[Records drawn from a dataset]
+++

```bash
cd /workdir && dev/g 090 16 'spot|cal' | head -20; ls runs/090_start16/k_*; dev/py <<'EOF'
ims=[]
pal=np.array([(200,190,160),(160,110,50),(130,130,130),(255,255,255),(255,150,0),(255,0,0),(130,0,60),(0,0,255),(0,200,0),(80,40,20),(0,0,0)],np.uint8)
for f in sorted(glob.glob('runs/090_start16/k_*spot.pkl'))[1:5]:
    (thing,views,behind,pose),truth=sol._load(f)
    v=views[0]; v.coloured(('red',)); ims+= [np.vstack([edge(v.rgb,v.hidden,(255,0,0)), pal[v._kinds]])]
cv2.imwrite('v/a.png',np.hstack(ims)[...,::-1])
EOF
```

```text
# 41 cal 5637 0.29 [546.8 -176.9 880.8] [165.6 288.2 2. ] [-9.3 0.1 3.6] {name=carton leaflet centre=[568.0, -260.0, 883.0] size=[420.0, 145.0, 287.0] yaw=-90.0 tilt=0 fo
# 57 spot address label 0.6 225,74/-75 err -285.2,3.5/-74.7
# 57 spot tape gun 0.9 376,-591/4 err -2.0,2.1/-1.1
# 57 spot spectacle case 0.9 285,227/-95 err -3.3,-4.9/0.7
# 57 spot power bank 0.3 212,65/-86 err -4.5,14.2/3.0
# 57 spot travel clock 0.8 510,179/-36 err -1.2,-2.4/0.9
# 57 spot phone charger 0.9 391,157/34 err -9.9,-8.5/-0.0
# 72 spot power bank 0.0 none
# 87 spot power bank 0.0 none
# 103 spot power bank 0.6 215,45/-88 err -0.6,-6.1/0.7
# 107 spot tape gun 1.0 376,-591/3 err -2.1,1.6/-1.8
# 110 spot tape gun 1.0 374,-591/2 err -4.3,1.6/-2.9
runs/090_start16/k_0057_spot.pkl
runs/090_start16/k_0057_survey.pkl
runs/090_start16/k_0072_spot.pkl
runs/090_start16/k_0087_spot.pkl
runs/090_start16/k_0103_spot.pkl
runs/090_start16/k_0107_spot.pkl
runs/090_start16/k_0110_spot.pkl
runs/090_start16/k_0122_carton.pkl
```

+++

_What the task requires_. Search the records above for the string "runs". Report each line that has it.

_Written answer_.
cd /workdir && dev/g 090 16 'spot|cal' | head -20; ls runs/090_start16/k_*; dev/py <<'EOF'
for f in sorted(glob.glob('runs/090_start16/k_*spot.pkl'))[1:5]:
runs/090_start16/k_0057_spot.pkl
runs/090_start16/k_0057_survey.pkl
runs/090_start16/k_0072_spot.pkl
runs/090_start16/k_0087_spot.pkl
runs/090_start16/k_0103_spot.pkl
runs/090_start16/k_0107_spot.pkl
runs/090_start16/k_0110_spot.pkl
runs/090_start16/k_0122_carton.pkl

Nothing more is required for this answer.